BaFin

Sustainable finance: Environmental and societal changes - How BaFin deals with risks

Date: 03.07.2018

Sustainability risks pose both a direct and an indirect challenge to the financial sector. Damage caused by extreme environmental or climate change or as a consequence of developments in society can have a direct impact on financial market participants, such as insurers. This can also create indirect risks: developments such as a stigmatisation of established technologies, short-term changes in the politico-economic framework conditions and ethico-social transformations can lead to a significant loss in the value of assets and, thus, to so-called stranded assets.

At the same time, the financial sector itself can contribute to a successful social transition by adequately assessing current and future investment risks and opportunities using reliable information and, as a consequence, achieving more efficient capital allocation. However, it is currently difficult to estimate the extent of these opportunities and risks.

Definition:Sustainable finance

The term sustainable finance describes the financial markets' contribution to changes in social and economic factors as well as in factors that have an impact on the environment in order to pave the way for humanity’s long-term survival on earth. Environmental and climate-related risks are the major focus of this topic area.

Risk-based approach

BaFin's primary objective is to ensure and promote the proper functioning, stability and integrity of the German financial market within the framework of European integration and international co-operation and to strengthen collective consumer protection. Bearing in mind the importance of sustainability management for the financial sector and its social implications, BaFin has been dealing with this issue for some time now in all of its directorates. This is because climate, environmental and social changes can entail substantial risks for individual financial market participants as well as for the financial market as a whole, a fact many market participants still underestimate.

BaFin takes a risk-based approach in this context too. It will give increased and systematic consideration to sustainability in its ongoing supervision and advocates the introduction of guidelines on an international level that are as uniform as possible.

Supervised entities are supposed to clearly incorporate current and future environmental, social and governance risks in their risk management and strategic planning in order to contribute to more efficient capital allocation and play a more constructive role in the transition towards a sustainable economy.

In addition, BaFin participates in international working groups on this topic and is engaged in an exchange of professional views with important representatives from the public and private sectors and from civil society. It will also establish partnerships to co-operate more closely on certain topics. Another aspect of BaFin's work in this area is following innovative developments and initiatives by market participants and other supervisory authorities to include them in its analyses and, if appropriate, integrate them into its supervisory practice. It will initiate portfolio analyses with regard to carbon risks as well as other analyses in order to be able to better assess and quantify environmental and climate-related risks.

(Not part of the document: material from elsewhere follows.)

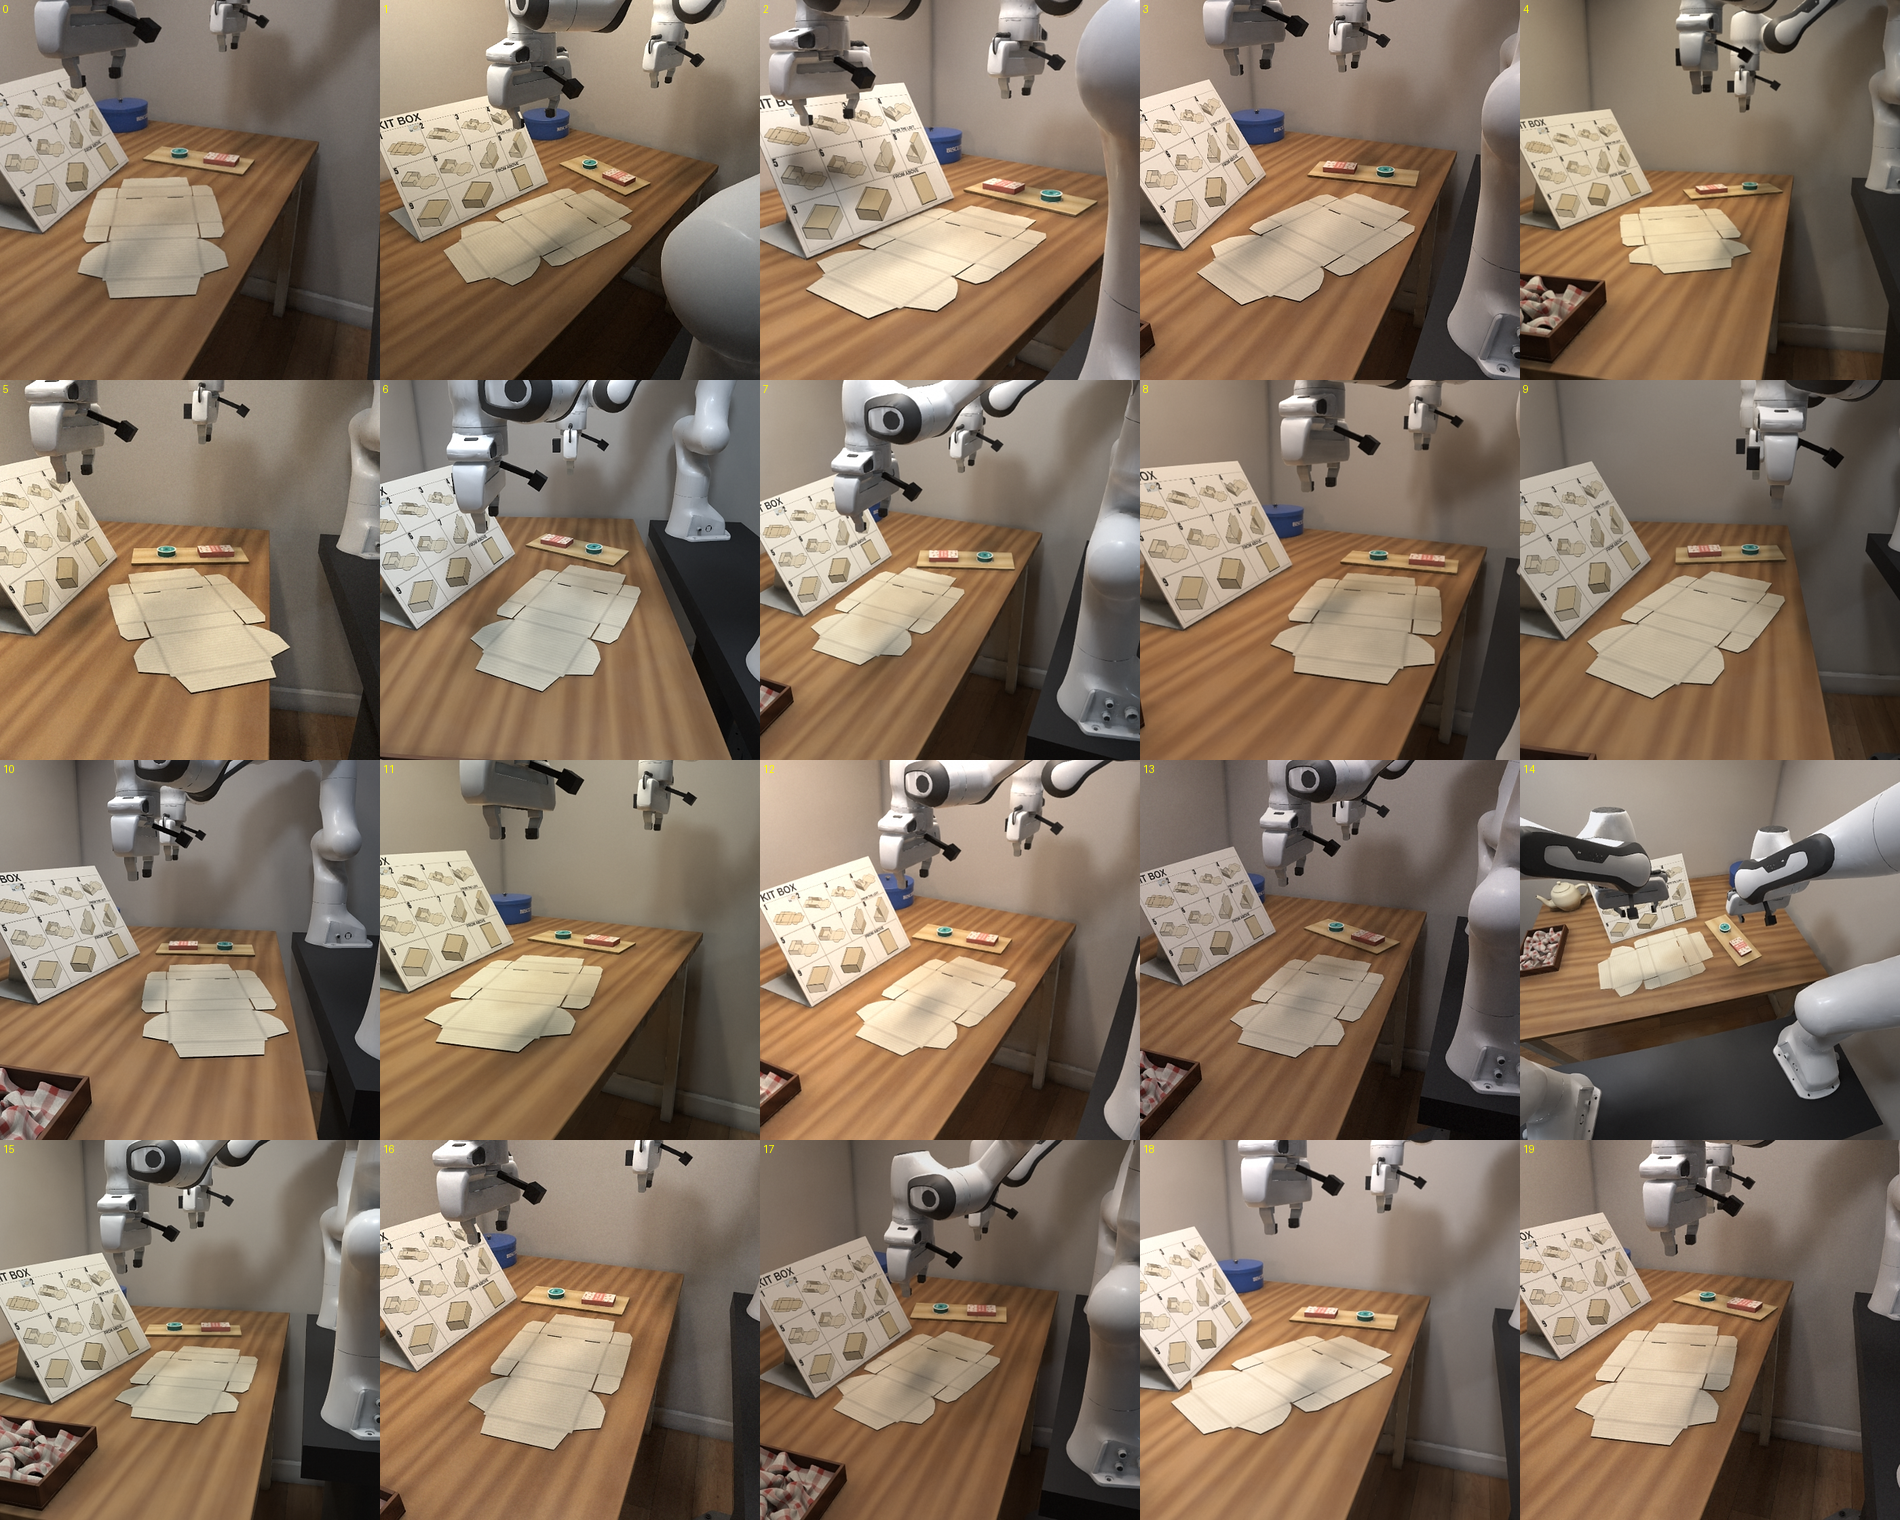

In general, BaFin will review all measures with regard to their effectiveness and ensure that the burden for itself and market participants is appropriate.

Reporting

BaFin has identified three important topics with regard to sustainability risks: reporting, dealing with physical and transitional risks and regulation. The availability of reliable and standardised information is a necessary precondition for enabling market participants to adequately account for risks in their internal risk management. At the moment, there is a deficit as regards the availability of information on environmental and climate-related risks.

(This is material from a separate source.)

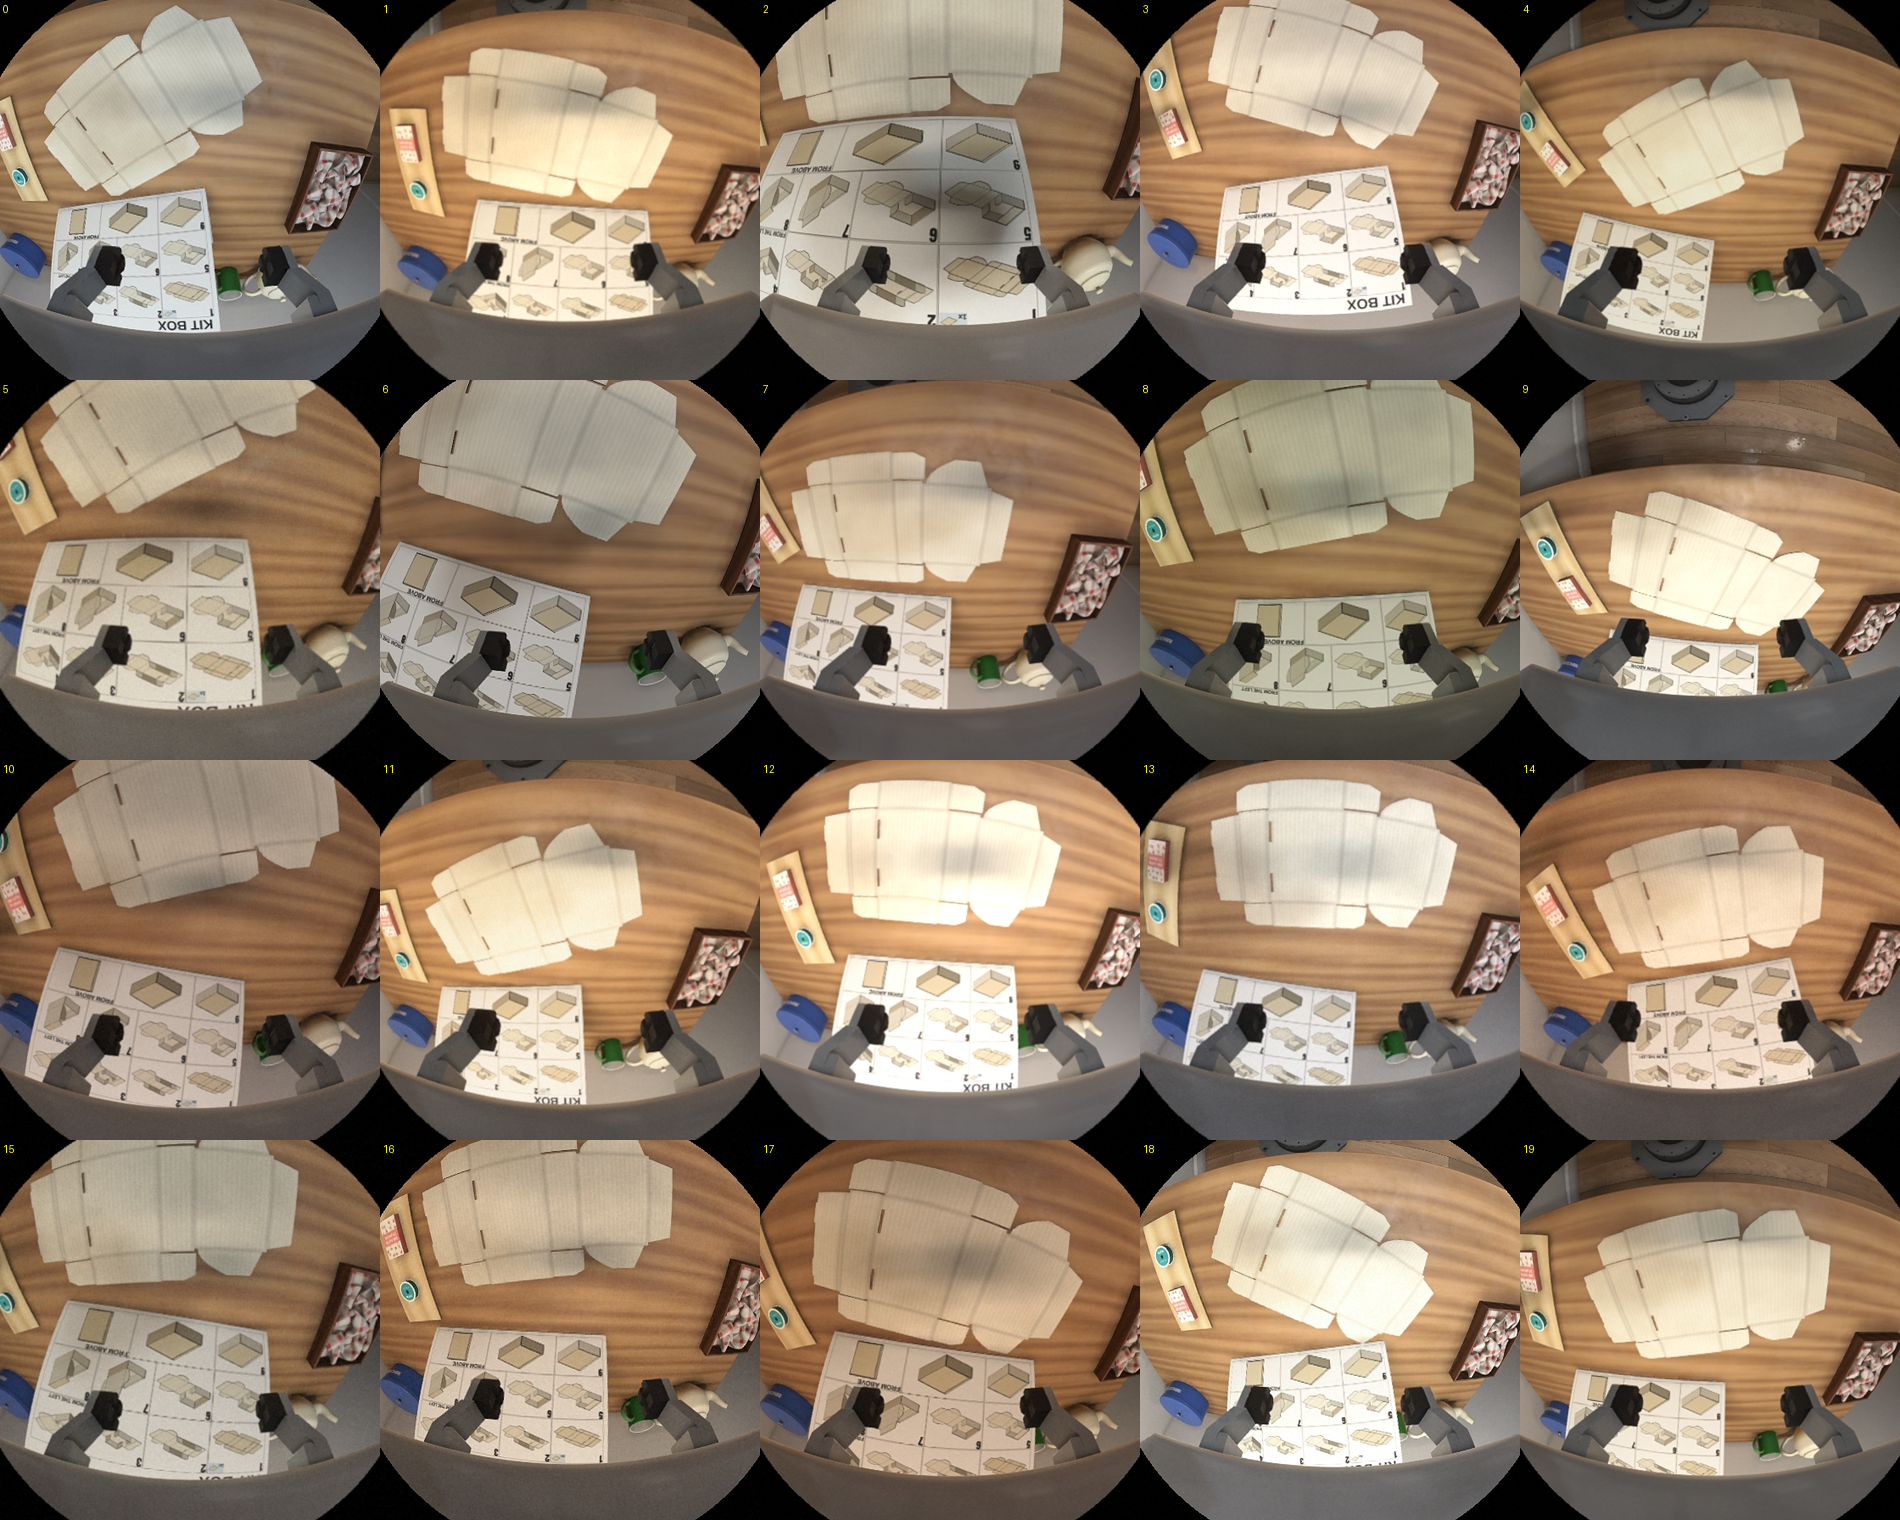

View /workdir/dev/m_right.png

However, there are already numerous initiatives to establish reporting standards for these risks, some of which are currently being implemented. The European CSR Directive1), for example, requires certain companies, especially large ones, to comply with corresponding disclosure requirements. In addition, the Financial Stability Board (FSB) published non-binding recommendations in June 2017. Other bodies such as the International Organization of Securities Commissions (IOSCO), the International Association of Insurance Supervisors (IAIS) and the newly founded international Network for Greening the Financial System (NGFS) are also working on corresponding proposals. BaFin is a member of the respective working groups and is therefore actively involved. A key focus here is counteracting fragmentation at an early stage and creating a harmonised and, thus, efficient international framework.

Dealing with risks

Standardised information enables market participants to assess substantive sustainability risks and integrate them into their risk management. As these risks show their effects in the middle to long term, risk management needs to be designed with a long-term focus in order to take account of them. This way, it will also be easier to identify transitional risks, i. e. risks associated with the transition towards a sustainable economy, and to integrate them into risk and strategic management.

As companies are responsible for their own risk management systems, they are obliged to further develop methods and instruments to take account of sustainability risks independently. In addition to adjustments to existing risk models, scenario-based analyses and stress tests could be useful tools to quantify these risks and their effects within the overall risk management system.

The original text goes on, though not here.